Monday 17 August, noon
The Cenotaph, Whitehall, London
Called by Stop the War Coalition - see www.stopwar.org.uk for more on this (and updates on events elsewhere)

Saturday 22 August, 1pm
Grey's Monument, Newcastle
Called by Tyneside Stop the War

A new meritocracy?

Here's an excellent article, Myths of 'social mobility', which takes apart the seductive but bogus arguments about a supposed meritocracy. Alan Milburn, Blairite ultra and (I regret to say) a son of the North East,has recently revived the rhetoric of social mobility and meritocracy. In fact it is a cover for continuing vast inequality in British society.

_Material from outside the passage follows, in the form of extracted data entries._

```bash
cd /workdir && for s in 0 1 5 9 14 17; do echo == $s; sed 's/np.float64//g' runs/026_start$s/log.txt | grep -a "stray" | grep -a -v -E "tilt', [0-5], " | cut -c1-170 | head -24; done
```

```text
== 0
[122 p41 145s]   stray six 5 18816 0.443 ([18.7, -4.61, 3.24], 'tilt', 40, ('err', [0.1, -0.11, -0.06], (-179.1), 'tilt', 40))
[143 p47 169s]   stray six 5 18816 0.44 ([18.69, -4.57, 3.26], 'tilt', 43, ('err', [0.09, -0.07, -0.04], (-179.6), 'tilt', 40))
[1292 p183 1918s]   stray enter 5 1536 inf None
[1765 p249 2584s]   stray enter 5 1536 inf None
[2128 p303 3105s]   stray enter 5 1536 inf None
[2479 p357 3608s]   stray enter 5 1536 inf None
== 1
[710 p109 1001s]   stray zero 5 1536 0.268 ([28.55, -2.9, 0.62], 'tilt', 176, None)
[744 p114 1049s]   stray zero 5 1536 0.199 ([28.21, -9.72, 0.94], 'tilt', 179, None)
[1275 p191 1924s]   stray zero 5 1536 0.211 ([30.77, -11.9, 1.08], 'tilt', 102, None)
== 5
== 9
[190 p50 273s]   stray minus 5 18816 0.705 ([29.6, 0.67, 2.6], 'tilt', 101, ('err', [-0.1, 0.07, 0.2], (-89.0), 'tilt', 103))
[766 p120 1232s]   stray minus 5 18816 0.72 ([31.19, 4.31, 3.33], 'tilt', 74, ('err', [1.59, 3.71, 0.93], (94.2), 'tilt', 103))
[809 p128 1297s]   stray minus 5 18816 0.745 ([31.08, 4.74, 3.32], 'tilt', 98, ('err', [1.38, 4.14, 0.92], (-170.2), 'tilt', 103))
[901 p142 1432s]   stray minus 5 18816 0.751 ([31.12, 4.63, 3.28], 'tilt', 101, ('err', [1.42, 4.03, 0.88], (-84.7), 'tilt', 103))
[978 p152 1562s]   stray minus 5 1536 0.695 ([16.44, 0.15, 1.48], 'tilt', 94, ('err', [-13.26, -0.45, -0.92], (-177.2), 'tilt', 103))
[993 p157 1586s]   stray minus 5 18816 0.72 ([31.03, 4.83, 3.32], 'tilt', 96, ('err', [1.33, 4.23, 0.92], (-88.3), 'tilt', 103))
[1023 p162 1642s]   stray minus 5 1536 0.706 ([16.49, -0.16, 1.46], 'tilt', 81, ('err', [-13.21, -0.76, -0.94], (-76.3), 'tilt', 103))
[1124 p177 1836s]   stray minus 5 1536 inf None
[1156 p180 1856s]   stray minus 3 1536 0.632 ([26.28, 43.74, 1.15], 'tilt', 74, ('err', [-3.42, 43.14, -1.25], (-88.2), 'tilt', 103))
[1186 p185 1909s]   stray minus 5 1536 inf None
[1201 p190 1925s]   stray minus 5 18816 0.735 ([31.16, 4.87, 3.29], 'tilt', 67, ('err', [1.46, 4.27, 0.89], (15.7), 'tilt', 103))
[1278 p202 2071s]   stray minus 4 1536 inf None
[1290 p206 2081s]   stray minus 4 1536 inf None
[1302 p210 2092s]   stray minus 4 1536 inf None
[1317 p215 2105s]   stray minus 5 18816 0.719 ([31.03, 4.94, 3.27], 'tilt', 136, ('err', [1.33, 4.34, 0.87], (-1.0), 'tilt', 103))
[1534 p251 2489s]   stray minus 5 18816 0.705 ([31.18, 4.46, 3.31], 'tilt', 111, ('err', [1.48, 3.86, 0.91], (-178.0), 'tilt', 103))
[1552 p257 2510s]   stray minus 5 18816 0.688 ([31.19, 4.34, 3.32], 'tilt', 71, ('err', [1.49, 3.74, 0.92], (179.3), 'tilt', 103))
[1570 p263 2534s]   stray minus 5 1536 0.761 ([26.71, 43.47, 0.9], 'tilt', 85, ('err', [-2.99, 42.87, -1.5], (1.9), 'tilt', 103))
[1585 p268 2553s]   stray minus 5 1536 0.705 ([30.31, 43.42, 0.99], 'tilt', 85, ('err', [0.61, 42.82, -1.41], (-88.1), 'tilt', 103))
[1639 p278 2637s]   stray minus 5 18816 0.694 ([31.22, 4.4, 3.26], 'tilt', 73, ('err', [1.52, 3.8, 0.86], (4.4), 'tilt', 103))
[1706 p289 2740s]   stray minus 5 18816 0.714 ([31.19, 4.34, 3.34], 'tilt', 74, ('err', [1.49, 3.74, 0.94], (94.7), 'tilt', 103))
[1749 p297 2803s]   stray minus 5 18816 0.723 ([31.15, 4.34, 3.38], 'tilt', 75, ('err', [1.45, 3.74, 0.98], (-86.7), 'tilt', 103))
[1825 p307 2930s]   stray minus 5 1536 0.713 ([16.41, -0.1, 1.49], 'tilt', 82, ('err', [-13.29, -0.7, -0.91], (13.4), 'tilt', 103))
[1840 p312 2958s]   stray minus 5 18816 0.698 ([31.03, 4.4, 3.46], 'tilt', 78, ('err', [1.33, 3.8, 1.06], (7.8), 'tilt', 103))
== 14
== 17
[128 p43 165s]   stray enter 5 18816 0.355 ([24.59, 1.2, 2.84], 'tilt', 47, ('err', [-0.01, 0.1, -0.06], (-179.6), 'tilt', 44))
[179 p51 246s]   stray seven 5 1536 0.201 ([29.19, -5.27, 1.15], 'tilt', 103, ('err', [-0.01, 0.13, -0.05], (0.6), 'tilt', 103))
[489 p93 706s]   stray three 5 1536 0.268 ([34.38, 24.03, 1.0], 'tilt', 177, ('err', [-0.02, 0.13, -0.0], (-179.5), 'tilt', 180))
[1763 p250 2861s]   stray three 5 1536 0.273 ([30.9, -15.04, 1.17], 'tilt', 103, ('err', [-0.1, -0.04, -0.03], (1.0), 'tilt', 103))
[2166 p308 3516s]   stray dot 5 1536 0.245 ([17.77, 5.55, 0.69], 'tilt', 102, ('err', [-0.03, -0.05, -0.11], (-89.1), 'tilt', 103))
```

One issue alluded to here is that of higher education, and the way grants abolition and the introduction of fees helped entrench inequalities in access to university. This stark reality makes a mockery of the weasel words from champions of neoliberalism like Milburn.

Saturday, 15 August 2009

Disrupting the Nazi jamboree


I've just got back from protesting, with up to 2000 other anti-fascists, at the BNP's 'Red, White and Blue' festival in Codnor, Derbyshire. The Unite Against Fascism demo caused a lot of disruption to the Nazis' annual gathering, stopping some from getting in and demoralising many others. It was nice to see the miserable looks on the BNP faithful's faces and witnessing them getting so irritated and bad-tempered.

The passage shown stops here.